Mare, oceani, salvaguardia delle specie protette e della natura che dovrebbe abbracciarle ed invece sempre più le scaccia come fossero rifiuti per accogliere lo scarto della attuale civiltà. In un momento in cui finalmente sembra che la comunicazione si dedichi anche all’importante tematica della presa di coscienza della nostra madre terra, impossibile non consacrare colui che da anni ormai trasforma elementi organici in Arte.
Gianni Depaoli, con la spontaneità e forza tipica di autodidatta privo di barriere, ma desideroso di dare vita alla propria attitudine comunicativa ed artistica, fa suo il mondo ittico che ben conosce sin da infante, per “constatare” con determinata eleganza la necessità di attenzione e cambiamento.
Trasforma un elemento organico naturalmente decomponibile, in fossile prezioso, attimo eterno di Arte.

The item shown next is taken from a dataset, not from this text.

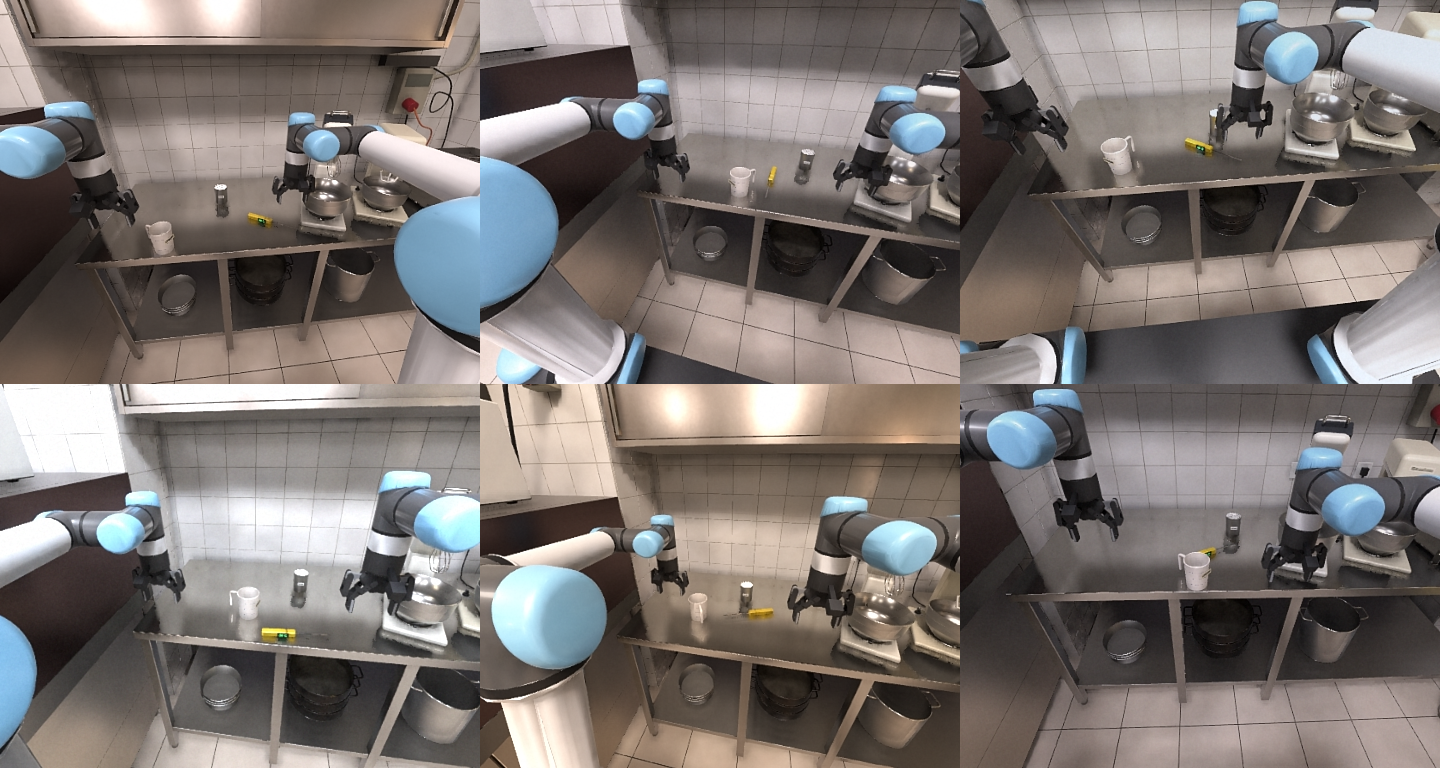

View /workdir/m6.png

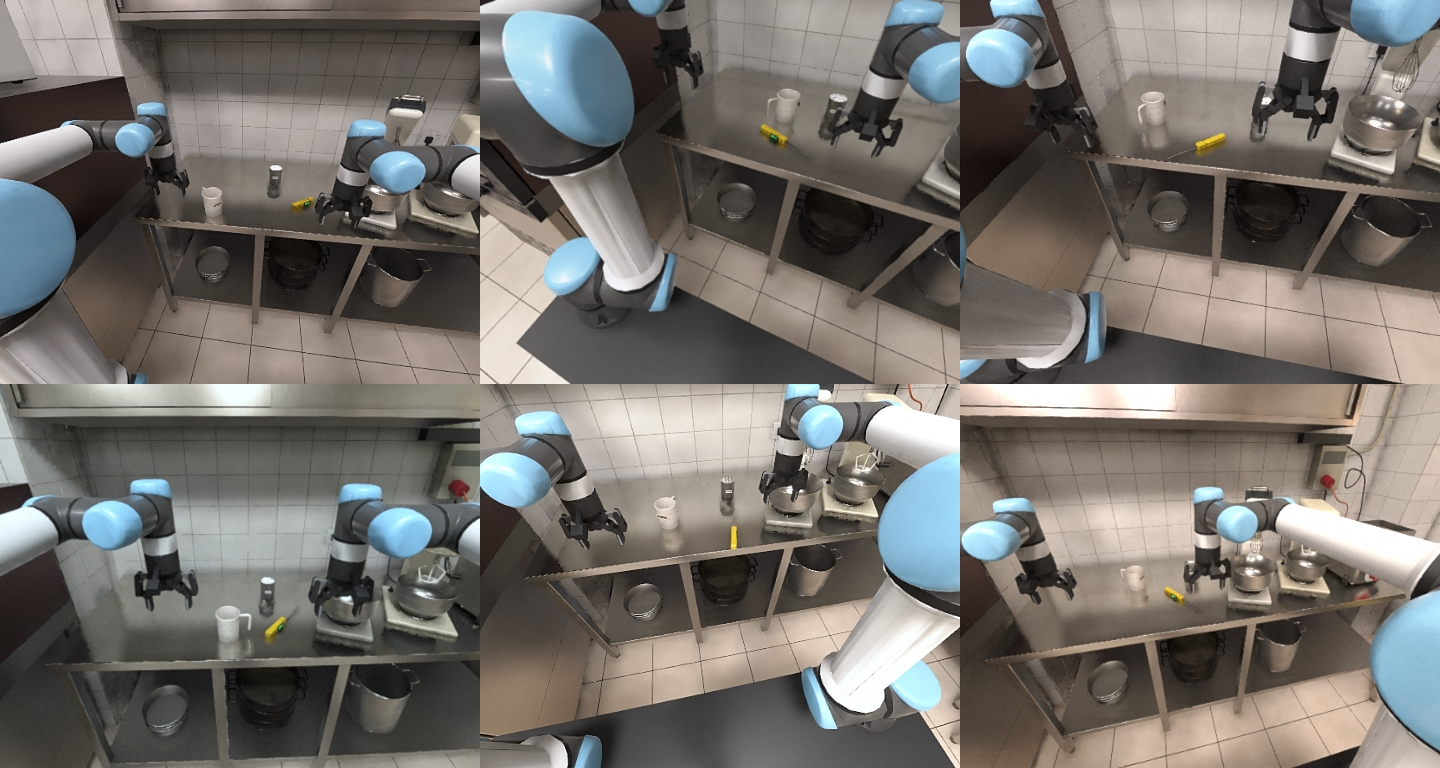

Lontano dall’uso di materiali derivati, da quegli elementi che soffocano la nostra Terra, dimostra che l’uomo ha il dovere di preservare e conservare.
In un processo diametralmente opposto alle abitudini quotidiane dei più, Depaoli, rende preziosi veli di natura, stende come foglia oro pelli di pesce; chirurgo plastico dell’Arte, sperimenta resine capaci di bloccare il colore naturale della sua materia; testimonia, con scritti come mappe scientifiche, i suoi gioielli dell’Arte.
Dimostra che anche materiali organici destinati allo smaltimento prima e alla decomposizione poi, siano in realtà degni di essere nobilitati, perché elementi generati dalla mano suprema di Madre Natura, esattamente come i nostri stessi corpi.
Le sue grandi tele ed installazioni hanno sembianze di acquarelli e sete eteree; antiche carte geografiche e pergamene; pelli preziose da proteggere, in realtà celano attimi congelati di vita.
Come sempre scelgo un’opera per parlare di lui… “Oceani 2.0” testimoni di un nuovo modo di vivere il nostro bene più prezioso, consapevoli del rischio a cui per secoli abbiamo sottoposto la nostra stessa esistenza, “connessi” al presente per postare non più secondi di mera apparenza intangibile, ma quegli attimi lunghi eternità di cui è fatta la Vita.